Analysis paralysis is setting in--I have started looking at semi-stainless knives too, specifically the Konosuke HD2 Wa-Gyuto Ho 240mm, which was originally a little out of my price range, but seems to be a favorite among users of this site. Also the Konosuke HD2 Wa-Gyuto 240mm w/ Ebony handle, which is wayyy above what I initially wanted to spend, but damn it's pretty.
Any insight to the sharpness and edge retention for blades like these in comparison to the White #1's I mentioned before? Seems like people are pretty head over heels over the Konosukes...
Any other recommendations based on this (and the fact that I might be willing to spend over $200 for something I really love) would be awesome. Thanks!
Mon Oct 07, 2013 2:52 pm
At this point, we're going to be hunting for something specific.
There are several really fantastic knives out there. The HD2's are certainly among them.
The Kohetsu is a great stainless clad, carbon core, wa handled, laser knife.
The HD2 is a great mono steel, semi stainless, wa handled, laser knife
The Goko is a great KU finish, stainless clad, carbon core, wa handled, medium duty knife
The Masakage Yuki is a great.....
You probably should focus on some aspect you want, and find the best with that attribute. Without the budget to try them all....buy any of them that appeals to you the most.

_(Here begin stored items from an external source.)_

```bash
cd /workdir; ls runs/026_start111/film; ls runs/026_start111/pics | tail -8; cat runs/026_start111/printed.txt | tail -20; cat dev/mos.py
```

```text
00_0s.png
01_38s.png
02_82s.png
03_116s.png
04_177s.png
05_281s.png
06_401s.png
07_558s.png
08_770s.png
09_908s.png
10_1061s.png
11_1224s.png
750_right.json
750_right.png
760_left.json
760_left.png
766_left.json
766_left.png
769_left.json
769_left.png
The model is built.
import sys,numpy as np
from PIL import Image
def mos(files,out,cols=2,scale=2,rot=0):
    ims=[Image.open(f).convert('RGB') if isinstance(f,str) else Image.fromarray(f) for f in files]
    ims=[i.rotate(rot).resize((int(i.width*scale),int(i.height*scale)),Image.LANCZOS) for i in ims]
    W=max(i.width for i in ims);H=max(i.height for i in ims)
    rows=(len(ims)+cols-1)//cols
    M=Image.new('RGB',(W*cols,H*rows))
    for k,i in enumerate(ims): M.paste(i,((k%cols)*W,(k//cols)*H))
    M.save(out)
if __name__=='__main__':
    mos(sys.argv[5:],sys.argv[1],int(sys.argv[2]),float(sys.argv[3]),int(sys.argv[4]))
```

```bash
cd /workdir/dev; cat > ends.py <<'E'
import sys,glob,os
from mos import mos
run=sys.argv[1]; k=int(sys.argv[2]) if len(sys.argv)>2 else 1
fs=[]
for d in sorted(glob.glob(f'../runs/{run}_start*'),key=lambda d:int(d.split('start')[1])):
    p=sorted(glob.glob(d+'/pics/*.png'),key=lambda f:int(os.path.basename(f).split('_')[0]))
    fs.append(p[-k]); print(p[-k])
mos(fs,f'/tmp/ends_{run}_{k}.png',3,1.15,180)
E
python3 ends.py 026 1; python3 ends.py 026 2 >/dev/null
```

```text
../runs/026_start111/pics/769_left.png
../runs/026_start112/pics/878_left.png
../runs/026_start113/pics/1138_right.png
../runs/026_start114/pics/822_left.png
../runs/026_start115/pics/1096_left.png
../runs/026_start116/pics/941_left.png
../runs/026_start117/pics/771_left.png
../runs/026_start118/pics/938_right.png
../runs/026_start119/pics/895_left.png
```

As to your specific question....theoretically, white #1 takes about as fine of an edge as any steel on the cutlery market. HD2 and AS will hold that edge better. White #1, when properly HT'd is also among the easiest steels to sharpen. Neither AS or HD2 are difficult to sharpen though....typically. Although I have had issues with burr removal on AS....but not major pain in the ass issues like some really crappy stainless steels.
Tue Oct 08, 2013 12:31 pm
Hi guys. Just took the plunge on a konosuke 240 hd2. Thanks for all the help narrowing down what I was looking for. All beautiful knives--I think this one will fit my needs perfectly!
Any tips with care or blade profiling with my edge pro shaptons would be icing on the cake!
Tue Oct 08, 2013 12:53 pm
You'll love that knife. No special care needed. I usually wash it with the tip pointing down so water runs away from the handle. Just wipe it dry after you wash it and don't worry about any minor stains it might get.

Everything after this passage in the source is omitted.